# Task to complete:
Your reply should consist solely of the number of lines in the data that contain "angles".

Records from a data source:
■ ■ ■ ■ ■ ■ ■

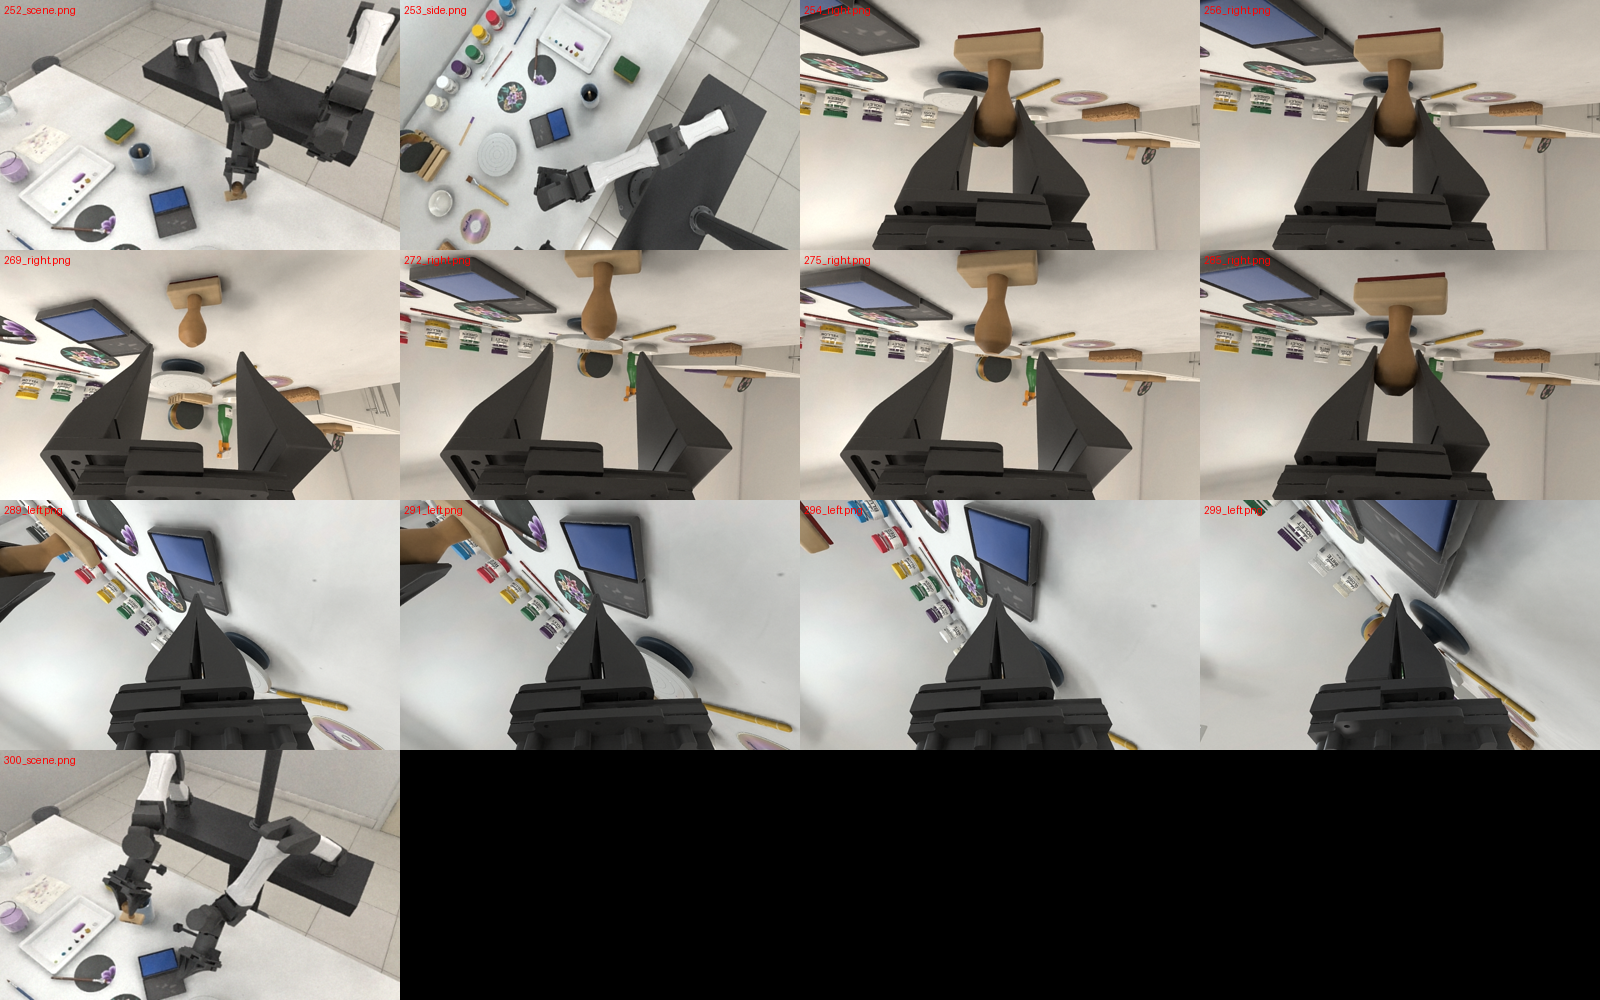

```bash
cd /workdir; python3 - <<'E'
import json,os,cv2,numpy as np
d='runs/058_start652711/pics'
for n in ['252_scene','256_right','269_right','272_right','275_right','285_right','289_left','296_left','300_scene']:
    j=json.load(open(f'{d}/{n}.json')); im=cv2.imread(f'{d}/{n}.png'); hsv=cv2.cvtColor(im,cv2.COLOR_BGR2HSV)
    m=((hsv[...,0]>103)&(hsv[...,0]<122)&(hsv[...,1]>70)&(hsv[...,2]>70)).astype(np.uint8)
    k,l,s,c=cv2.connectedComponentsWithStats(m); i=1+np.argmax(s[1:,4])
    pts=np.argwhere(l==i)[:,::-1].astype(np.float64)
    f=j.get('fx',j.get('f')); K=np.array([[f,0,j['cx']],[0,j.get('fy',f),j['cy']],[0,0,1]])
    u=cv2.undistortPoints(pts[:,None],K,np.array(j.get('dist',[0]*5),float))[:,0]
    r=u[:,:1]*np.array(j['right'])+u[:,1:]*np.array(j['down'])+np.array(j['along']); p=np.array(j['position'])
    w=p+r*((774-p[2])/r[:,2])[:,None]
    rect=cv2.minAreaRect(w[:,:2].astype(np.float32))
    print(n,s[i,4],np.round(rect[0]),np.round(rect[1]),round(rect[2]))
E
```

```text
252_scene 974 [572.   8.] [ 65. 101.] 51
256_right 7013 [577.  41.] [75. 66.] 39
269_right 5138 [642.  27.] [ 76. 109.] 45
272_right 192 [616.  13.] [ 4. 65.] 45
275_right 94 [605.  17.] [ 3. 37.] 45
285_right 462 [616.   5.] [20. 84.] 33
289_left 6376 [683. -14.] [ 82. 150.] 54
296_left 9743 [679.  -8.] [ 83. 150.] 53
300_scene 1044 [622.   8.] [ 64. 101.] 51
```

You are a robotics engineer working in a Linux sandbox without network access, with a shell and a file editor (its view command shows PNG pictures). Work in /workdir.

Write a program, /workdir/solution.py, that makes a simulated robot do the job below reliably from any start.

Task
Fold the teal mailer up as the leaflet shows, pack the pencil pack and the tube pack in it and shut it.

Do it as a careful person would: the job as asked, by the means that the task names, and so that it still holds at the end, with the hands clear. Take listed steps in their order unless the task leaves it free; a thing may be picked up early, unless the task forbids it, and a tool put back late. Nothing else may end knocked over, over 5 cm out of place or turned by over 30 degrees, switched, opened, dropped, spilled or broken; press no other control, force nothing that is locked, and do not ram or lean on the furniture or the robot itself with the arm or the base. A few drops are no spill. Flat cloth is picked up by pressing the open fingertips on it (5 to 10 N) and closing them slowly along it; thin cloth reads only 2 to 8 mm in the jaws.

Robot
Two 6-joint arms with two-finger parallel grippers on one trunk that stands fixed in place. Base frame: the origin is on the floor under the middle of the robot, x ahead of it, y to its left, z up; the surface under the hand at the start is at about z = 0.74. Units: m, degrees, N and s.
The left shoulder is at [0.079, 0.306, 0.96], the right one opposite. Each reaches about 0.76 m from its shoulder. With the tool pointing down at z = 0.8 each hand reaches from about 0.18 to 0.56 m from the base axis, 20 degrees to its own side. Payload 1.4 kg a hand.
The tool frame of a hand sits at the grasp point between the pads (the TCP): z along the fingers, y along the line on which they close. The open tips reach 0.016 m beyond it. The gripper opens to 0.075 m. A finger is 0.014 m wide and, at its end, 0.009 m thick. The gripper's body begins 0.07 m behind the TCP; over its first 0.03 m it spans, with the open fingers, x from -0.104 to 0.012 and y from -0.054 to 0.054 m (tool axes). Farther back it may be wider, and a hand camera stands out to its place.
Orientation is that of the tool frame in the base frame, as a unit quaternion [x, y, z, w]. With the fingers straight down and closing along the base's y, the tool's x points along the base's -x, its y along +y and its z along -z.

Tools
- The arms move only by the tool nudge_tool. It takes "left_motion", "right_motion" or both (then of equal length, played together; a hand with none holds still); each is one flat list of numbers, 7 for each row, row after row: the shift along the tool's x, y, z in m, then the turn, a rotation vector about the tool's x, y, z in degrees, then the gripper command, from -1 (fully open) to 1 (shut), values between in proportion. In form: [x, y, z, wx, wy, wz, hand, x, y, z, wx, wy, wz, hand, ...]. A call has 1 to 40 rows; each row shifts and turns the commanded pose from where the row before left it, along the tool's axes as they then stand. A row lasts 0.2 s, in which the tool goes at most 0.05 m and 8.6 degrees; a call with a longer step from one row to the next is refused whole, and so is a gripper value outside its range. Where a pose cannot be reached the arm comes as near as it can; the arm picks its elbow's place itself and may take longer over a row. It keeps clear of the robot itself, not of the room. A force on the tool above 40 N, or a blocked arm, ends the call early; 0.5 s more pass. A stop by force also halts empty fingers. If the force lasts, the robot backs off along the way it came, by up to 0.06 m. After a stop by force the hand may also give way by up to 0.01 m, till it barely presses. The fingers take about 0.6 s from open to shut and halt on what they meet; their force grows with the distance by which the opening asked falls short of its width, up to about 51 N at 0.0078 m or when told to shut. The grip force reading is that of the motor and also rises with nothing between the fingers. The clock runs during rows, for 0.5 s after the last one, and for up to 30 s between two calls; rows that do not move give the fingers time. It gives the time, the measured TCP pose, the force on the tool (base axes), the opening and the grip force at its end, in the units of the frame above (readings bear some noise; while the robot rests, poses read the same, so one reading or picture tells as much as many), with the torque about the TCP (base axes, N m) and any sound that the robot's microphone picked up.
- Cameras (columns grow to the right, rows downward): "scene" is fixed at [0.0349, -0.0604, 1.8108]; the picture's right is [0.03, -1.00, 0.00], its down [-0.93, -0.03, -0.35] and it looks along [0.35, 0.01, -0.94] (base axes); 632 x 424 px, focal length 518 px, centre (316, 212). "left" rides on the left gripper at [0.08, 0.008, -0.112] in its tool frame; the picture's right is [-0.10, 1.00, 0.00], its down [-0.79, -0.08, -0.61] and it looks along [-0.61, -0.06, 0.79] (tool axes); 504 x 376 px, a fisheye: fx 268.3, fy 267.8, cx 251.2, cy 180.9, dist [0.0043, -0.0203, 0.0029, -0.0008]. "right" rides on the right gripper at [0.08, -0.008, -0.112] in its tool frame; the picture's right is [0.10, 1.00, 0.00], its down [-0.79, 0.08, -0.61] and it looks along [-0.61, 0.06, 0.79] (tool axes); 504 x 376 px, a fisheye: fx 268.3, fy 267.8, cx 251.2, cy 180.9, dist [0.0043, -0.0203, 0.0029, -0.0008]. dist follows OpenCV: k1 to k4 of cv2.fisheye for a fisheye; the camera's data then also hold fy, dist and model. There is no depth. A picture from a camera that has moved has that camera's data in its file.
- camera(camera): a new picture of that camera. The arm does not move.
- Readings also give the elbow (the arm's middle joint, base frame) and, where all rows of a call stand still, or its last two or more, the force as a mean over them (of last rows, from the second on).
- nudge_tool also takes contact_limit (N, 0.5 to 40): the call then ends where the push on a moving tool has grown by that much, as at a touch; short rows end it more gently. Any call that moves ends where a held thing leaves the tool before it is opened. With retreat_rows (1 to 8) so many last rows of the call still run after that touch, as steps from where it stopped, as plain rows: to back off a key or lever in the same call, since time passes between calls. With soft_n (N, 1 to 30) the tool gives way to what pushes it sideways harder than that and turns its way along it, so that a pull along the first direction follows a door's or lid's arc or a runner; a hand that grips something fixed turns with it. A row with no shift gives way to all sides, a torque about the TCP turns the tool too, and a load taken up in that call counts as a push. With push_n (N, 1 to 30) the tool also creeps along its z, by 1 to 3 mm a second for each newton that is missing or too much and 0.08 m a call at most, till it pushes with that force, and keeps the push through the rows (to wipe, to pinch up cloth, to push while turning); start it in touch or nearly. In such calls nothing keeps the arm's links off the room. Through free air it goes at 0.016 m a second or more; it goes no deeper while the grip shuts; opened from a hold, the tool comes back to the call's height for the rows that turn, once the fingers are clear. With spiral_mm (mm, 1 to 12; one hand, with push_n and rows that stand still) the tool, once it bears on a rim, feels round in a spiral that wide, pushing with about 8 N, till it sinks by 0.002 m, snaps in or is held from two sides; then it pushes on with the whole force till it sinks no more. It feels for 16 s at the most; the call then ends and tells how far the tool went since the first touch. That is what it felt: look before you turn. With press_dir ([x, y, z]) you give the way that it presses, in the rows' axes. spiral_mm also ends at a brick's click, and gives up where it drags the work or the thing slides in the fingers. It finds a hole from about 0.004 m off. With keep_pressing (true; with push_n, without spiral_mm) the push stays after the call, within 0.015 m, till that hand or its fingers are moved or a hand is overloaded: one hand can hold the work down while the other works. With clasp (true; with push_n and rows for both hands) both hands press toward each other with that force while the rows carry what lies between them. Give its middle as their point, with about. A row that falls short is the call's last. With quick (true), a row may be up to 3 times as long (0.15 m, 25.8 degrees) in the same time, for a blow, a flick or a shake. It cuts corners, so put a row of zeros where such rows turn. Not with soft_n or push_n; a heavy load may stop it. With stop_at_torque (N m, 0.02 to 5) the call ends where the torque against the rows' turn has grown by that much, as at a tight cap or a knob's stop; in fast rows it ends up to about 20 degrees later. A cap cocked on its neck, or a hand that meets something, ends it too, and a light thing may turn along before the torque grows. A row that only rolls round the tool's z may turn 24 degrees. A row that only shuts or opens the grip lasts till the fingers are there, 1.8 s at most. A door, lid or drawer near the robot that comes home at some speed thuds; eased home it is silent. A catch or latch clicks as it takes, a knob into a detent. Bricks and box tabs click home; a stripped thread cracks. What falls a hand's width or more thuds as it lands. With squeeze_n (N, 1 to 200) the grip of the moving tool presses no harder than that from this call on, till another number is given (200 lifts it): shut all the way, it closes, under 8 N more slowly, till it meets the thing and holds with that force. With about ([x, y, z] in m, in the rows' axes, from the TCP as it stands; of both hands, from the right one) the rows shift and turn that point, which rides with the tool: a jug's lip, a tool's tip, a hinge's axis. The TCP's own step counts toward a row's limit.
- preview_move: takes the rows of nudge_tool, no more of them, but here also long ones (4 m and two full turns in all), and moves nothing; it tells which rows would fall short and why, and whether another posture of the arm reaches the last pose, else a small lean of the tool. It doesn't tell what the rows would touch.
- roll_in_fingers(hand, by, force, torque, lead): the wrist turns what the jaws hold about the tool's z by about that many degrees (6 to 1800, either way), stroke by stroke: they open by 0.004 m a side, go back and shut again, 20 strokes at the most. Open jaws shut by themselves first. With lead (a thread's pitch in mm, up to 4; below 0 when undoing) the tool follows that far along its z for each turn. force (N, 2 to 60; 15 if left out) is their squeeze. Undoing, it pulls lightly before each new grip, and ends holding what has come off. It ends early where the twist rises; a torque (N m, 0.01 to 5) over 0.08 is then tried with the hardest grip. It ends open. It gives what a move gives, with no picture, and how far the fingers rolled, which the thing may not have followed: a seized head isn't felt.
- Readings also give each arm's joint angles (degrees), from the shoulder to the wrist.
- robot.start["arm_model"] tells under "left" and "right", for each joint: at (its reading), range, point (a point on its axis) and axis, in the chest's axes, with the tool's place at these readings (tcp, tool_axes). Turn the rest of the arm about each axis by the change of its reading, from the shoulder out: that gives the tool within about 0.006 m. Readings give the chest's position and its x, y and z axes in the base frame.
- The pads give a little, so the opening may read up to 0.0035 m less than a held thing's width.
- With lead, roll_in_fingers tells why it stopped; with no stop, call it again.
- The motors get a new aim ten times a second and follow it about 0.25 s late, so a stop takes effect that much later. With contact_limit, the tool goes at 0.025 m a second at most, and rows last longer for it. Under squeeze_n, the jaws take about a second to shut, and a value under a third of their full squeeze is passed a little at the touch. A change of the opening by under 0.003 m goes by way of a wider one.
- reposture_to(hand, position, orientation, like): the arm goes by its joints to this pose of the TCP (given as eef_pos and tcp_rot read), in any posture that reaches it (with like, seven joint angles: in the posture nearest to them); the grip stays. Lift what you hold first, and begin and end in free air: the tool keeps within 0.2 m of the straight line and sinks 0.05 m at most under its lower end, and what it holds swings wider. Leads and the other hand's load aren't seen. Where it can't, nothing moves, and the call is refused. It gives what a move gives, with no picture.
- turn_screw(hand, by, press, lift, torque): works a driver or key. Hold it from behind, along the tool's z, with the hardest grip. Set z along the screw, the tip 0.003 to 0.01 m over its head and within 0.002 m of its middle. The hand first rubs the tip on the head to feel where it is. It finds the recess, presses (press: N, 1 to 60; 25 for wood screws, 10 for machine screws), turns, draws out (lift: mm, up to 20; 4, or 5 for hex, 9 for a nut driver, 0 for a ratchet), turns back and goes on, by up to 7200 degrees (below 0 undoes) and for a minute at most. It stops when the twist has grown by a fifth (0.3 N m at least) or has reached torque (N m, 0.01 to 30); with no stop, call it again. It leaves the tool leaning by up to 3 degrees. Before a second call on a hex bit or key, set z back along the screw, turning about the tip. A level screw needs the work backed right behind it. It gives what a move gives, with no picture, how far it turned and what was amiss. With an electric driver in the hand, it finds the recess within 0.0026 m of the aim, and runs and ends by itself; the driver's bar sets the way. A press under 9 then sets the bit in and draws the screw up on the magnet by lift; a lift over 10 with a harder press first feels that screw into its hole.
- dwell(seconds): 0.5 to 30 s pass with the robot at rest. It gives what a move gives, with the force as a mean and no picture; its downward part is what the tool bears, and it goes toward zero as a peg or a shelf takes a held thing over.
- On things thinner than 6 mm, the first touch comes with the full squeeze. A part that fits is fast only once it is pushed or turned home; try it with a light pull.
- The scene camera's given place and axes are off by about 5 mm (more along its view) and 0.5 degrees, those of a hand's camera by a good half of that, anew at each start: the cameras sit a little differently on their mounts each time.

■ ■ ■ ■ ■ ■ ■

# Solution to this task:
2